The DECOVALEX project is an international research and model comparison collaboration for advancing the understanding and modeling of coupled thermo-hydro-mechanical (THM) processes in geological systems. Prediction of these coupled effects is an essential part of the safety assessment of geologic disposal systems for radioactive waste and spent nuclear fuel, but also for a range of other sub-surface engineering activities such as carbon dioxide subsurface storage, enhanced geothermal systems, and unconventional oil and gas production through hydraulic fracturing. DECOVALEX involves analysis and comparative modeling of state-of-the-art laboratory and field experiments, with various international research teams providing a wide range of perspectives and solutions to these complex problems.
One of the analysis and modeling tasks of the current DECOVALEX phase centers on the transport of gas through low-permeability clay-based materials such as bentonite or argillite rock. In a geological repository for radioactive waste, the corrosion of the ferrous materials, radioactive decay of the waste, radiolysis of organic materials and water, and the microbial breakdown of organic materials will produce gas, the most important of which (by volume) is hydrogen. As gas is produced, it will initially accumulate until gas pressure is eventually high enough to drive gas away from its source. Understanding the long-term fate of such gas transport and its impact on the surrounding materials is therefore important in the development of a geological disposal facility for radioactive waste.

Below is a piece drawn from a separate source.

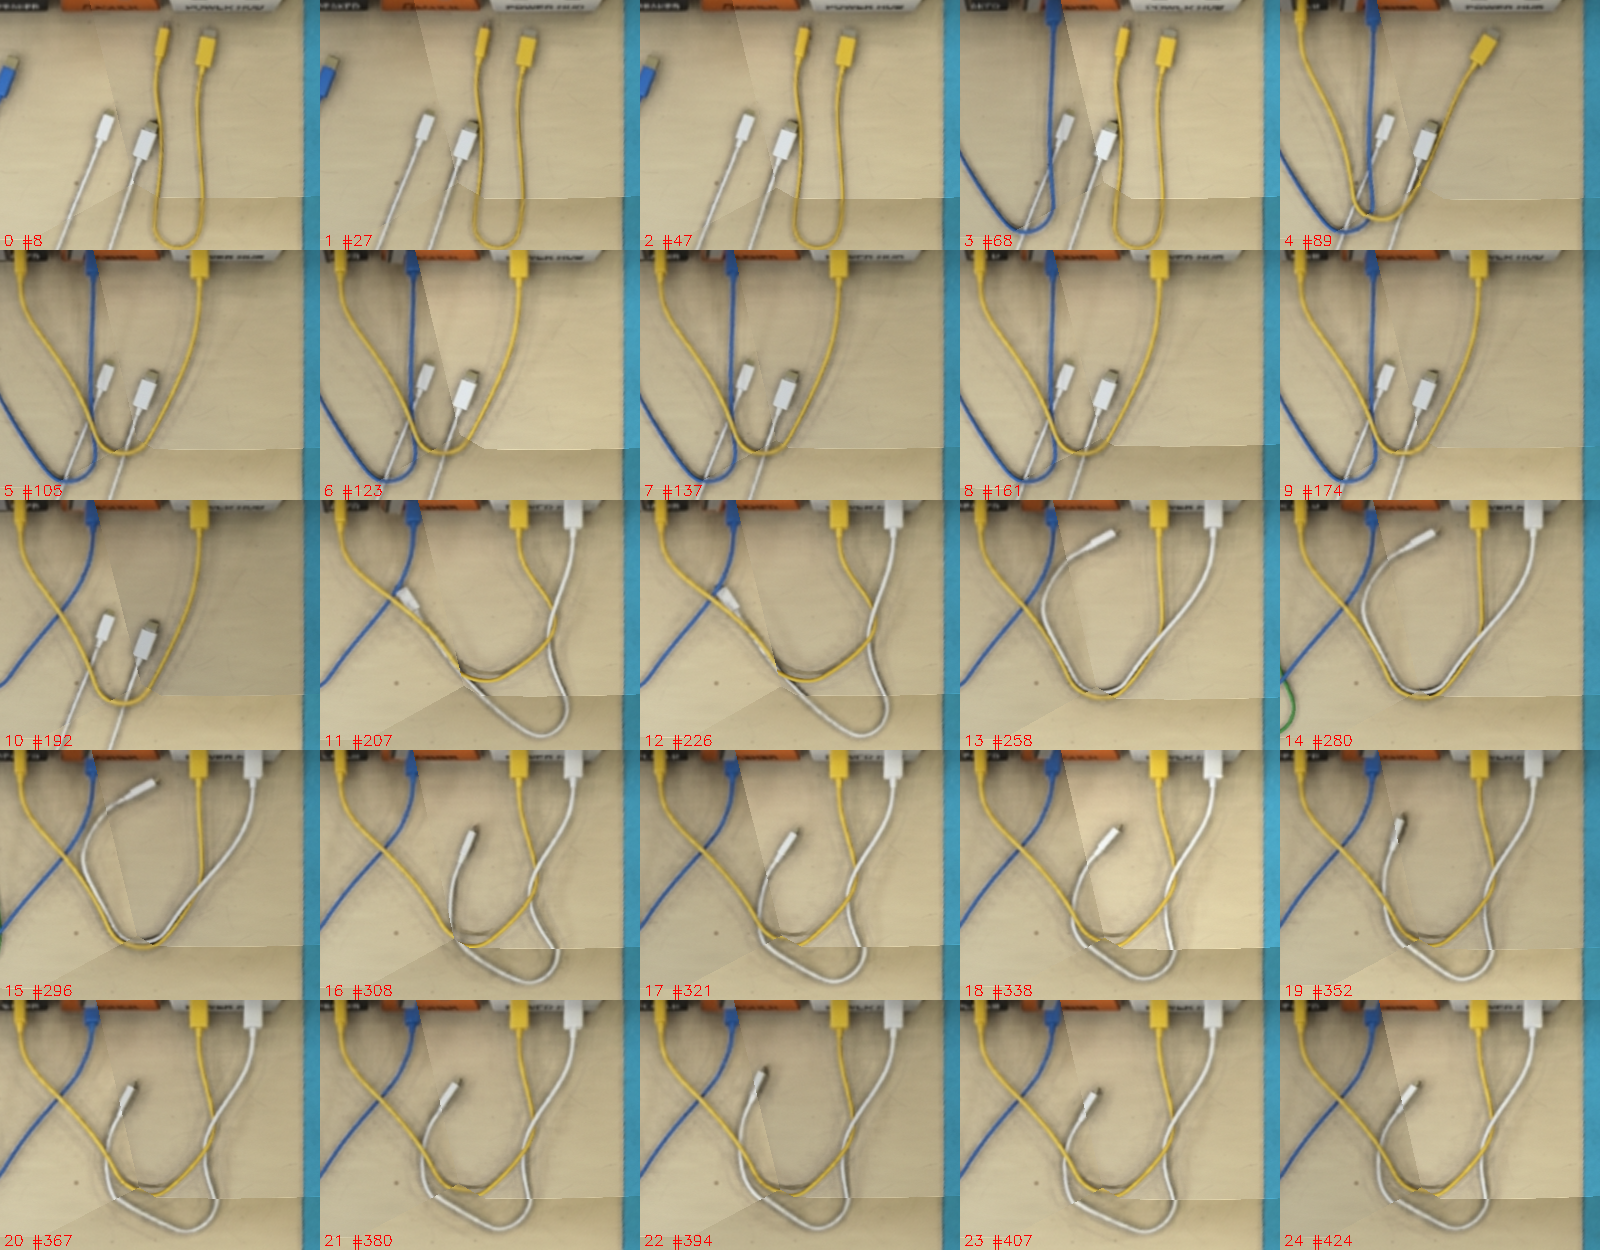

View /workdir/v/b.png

Research teams involved in the modeling task use a range of different approaches to simulate gas transport data from a series of well-controlled laboratory tests, in a staged manner building in complexity (both in terms of the experimental and modelling approaches). Special attention is given to the THM mechanisms controlling factors for initiation and evolution of gas flow, such as gas entry, mechanical damage, pathway dilation and flow, as well as pathway stability and sealing, all of which will impact barrier performance. This presentation will provide an overview of process understanding and model approaches, and then will discuss in more details two specific numerical models to analyze gas-migration laboratory experiments on mechanically confined bentonite samples. The first model is a continuum model based on multiphase fluid flow, linear poro-elasticity and moisture swelling, with gas permeability related to the minimum effective compressive stress. The second model is a discrete fracture model based on continuum multiphase fluid flow linked with a lattice model to represent discrete fracture developments. In the continuum model, the key to capture observed responses is the stress-dependent gas permeability and moisture shrinkage. In the discontinuum model, the key processes involved are shear failure creating a dense discrete fracture network and abrupt permeability enhancement. Both models capture reasonable well the measured evolution of gas flow, pressure and stress, including the abrupt responses observed once an apparent threshold gas pressure is exceeded. Further modeling of other experiments conducted on the same type of bentonite (e.g. spherical flow versus linear flow) will be necessary to better distinguish between different underlying and controlling processes occurring within the sample.